Lo cierto es que hoy las sociedades se voltean hacia la ciencia reclamando un papel de poder en la producción de conocimiento, de control social y el de un nuevo estatuto epistémico para la ciencia.
Las tecnologías actuales de la comunicación y la participación privada en el financiamiento de las investigaciones científicas convierten los resultados en mercancía. Desde el mundo pobre se reclama investigación sobre líneas no capaces de producir beneficios económicos y en otros se procura la obtención forzada de medicamentos para enfermedades como el SIDA o se cuestionan las patentes de las grandes empresas farmacéuticas. El propio informe del PNUD de 1999 dice con meridiana claridad que en los programas de investigación es el dinero el que decide y no las necesidades sociales. En este mundo unos 2000 millones de personas carecen de acceso a medicamentos esenciales como la penicilina y sólo la mitad de los africanos de un año de edad están inmunizados contra la difteria, la tos ferina, el tétano, la poliomielitis y el sarampión.

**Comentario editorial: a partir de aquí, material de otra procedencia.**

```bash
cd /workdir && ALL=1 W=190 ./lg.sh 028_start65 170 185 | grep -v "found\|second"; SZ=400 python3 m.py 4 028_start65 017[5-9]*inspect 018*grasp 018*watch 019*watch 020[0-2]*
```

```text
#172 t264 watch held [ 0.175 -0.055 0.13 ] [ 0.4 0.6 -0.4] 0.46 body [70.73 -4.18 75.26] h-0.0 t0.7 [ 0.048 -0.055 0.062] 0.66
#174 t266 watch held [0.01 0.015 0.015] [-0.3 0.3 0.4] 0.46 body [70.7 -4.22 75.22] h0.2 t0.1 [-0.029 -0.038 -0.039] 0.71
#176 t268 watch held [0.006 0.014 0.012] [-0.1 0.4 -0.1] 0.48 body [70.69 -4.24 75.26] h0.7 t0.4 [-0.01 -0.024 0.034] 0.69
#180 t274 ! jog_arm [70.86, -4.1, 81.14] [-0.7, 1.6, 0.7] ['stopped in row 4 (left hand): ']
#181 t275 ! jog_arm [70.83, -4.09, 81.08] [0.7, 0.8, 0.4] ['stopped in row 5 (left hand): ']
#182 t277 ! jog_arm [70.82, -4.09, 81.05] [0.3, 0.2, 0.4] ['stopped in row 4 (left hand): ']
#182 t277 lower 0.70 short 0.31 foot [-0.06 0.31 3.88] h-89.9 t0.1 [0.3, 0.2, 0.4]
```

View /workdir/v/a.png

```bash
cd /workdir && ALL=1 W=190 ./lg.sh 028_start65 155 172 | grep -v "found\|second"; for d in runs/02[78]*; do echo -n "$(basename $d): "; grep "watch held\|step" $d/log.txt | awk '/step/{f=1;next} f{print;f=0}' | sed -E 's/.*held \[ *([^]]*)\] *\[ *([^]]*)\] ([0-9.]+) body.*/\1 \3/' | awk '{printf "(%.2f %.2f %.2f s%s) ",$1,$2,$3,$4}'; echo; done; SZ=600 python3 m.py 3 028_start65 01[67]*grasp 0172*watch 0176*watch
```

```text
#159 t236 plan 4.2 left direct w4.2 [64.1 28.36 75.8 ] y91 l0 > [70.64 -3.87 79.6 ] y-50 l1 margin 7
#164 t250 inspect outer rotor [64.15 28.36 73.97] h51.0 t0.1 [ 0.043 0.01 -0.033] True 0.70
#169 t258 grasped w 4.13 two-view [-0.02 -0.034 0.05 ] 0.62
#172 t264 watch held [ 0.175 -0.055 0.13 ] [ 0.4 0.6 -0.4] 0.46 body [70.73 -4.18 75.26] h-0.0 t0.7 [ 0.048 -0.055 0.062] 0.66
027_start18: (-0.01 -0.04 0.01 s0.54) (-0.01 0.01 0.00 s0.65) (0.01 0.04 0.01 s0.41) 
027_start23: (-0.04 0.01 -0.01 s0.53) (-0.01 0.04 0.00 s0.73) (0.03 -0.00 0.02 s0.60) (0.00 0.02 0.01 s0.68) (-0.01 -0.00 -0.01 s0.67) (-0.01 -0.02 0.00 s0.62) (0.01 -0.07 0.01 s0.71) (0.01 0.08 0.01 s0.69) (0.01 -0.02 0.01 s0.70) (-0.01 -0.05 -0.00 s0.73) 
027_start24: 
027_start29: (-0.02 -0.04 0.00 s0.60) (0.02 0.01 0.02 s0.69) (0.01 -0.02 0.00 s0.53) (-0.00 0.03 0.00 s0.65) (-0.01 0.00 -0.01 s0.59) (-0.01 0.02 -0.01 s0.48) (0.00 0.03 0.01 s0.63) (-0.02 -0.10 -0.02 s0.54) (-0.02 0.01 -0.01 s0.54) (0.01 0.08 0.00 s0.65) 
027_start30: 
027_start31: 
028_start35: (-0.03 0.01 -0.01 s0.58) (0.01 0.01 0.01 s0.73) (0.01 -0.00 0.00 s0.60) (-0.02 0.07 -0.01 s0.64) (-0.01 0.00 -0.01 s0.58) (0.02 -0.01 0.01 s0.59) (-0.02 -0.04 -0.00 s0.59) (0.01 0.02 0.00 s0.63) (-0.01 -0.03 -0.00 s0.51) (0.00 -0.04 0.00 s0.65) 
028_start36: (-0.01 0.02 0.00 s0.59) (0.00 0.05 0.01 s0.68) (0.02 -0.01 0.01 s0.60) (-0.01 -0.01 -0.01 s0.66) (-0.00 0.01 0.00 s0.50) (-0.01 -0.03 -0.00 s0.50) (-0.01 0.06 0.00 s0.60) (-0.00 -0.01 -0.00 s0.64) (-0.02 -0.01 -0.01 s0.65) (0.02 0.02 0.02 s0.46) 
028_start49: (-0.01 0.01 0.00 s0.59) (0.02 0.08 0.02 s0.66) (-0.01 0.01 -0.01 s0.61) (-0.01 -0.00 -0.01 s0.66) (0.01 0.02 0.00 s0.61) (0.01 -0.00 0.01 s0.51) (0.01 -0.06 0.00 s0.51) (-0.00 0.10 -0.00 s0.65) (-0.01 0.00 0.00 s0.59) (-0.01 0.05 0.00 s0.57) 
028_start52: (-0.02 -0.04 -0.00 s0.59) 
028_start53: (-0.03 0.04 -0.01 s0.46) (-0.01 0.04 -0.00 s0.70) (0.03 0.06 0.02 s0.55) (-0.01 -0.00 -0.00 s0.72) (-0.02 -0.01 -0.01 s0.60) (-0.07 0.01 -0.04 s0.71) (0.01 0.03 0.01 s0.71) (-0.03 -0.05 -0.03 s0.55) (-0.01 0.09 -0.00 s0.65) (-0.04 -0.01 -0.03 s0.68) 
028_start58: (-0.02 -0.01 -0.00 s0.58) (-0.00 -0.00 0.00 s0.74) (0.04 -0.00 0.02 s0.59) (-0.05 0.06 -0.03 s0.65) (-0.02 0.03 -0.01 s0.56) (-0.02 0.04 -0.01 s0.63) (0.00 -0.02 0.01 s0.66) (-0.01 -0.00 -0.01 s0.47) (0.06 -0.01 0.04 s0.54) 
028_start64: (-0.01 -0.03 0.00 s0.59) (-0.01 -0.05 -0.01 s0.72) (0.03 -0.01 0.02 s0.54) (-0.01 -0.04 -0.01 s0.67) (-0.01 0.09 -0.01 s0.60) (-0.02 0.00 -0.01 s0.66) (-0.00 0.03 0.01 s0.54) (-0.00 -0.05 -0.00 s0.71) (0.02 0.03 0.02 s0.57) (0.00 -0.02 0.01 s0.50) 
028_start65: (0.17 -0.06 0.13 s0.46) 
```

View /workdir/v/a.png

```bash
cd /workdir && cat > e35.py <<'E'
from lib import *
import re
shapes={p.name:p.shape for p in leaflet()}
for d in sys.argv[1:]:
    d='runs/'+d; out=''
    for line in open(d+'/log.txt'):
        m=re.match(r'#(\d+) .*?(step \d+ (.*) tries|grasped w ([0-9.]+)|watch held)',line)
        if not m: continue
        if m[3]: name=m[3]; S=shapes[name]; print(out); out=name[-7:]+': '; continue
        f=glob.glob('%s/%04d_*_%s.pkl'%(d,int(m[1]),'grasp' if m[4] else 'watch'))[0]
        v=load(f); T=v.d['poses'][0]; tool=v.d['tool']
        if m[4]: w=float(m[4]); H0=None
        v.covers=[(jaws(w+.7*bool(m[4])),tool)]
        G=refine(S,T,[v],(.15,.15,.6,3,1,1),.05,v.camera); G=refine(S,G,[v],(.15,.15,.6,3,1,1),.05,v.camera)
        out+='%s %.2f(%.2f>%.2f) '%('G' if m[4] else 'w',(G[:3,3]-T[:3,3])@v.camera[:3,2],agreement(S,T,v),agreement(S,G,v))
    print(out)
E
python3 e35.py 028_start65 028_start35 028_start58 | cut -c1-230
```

Se asiste al planteamiento de la necesidad de un nuevo contrato social para la ciencia que permita ponerla al servicio directo de los problemas sociales. Esto es, se debe partir de la ciencia como base de valores de desarrollo cultural, bienestar, equidad y justicia social (entendida como la satisfacción de las necesidades básicas de todos los miembros de la sociedad) y una influencia determinante de esa sociedad en determinar los valores a satisfacer.
Lo que hemos tenido es una concepción según la cual, el desarrollo científico y tecnológico se supedita a lo que tiene de aportar al crecimiento económico. Una subida en el Producto Interno Bruto no significa desarrollo social. La ciencia y la tecnología deben ser insumos para ayudar a este proceso. El PNUD ha estado publicando numerosos informes sobre desarrollo humano cambiando el énfasis sobre los aspectos económicos y procurando sustituirla por una visión del hombre. La concepción del desarrollo sustentable pasa por la aceptación de que es la capacidad de la gente para decidir e implementar el arma fundamental contra el subdesarrollo. Ciencia y tecnología son herramientas para ello, pero hay que ponerlas al alcance de esas poblaciones, lo que implica esfuerzos de comunicación y educación y un diálogo de intercambio, no un discurso monologante.
Ya no podemos mirar a las sociedades en su relación con la ciencia como sujetos excluidos o pasivos, para considerarlos activos en el sentido de su capacidad de exigir y obtener proyectos de investigación útiles a sus intereses. Es lo que algunos han denominado apropiación social de la ciencia y la tecnología. No se trata de que la ciencia no haya tenido siempre el propósito de atender necesidades humanas, lo que se trata ahora es de definir a los agentes científicos como parte de un sistema dirigido a la resolución de los problemas sociales.
Por supuesto que paralelamente hay que llevar a las comunidades a la capacidad de reconocer sus problemas productivos, sociales o ambientales. Esto es, el concepto de desarrollo humano autosustentable. Como se ha sido dicho en numerosos documentos el conocimiento científico y tecnológico ha ampliado la brecha entre países industrializados y los países en vías de desarrollo, amén de haber causado deterioro del medio ambiente y exclusión social. Así se plantea una internalización de la ciencia para una cultura de paz, lo que implica ampliación de los seres humanos que se benefician de la investigación, la expansión del acceso a la ciencia como un componente central de la cultura y un control social de la ciencia y la tecnología y su orientación a partir de opciones morales y políticas.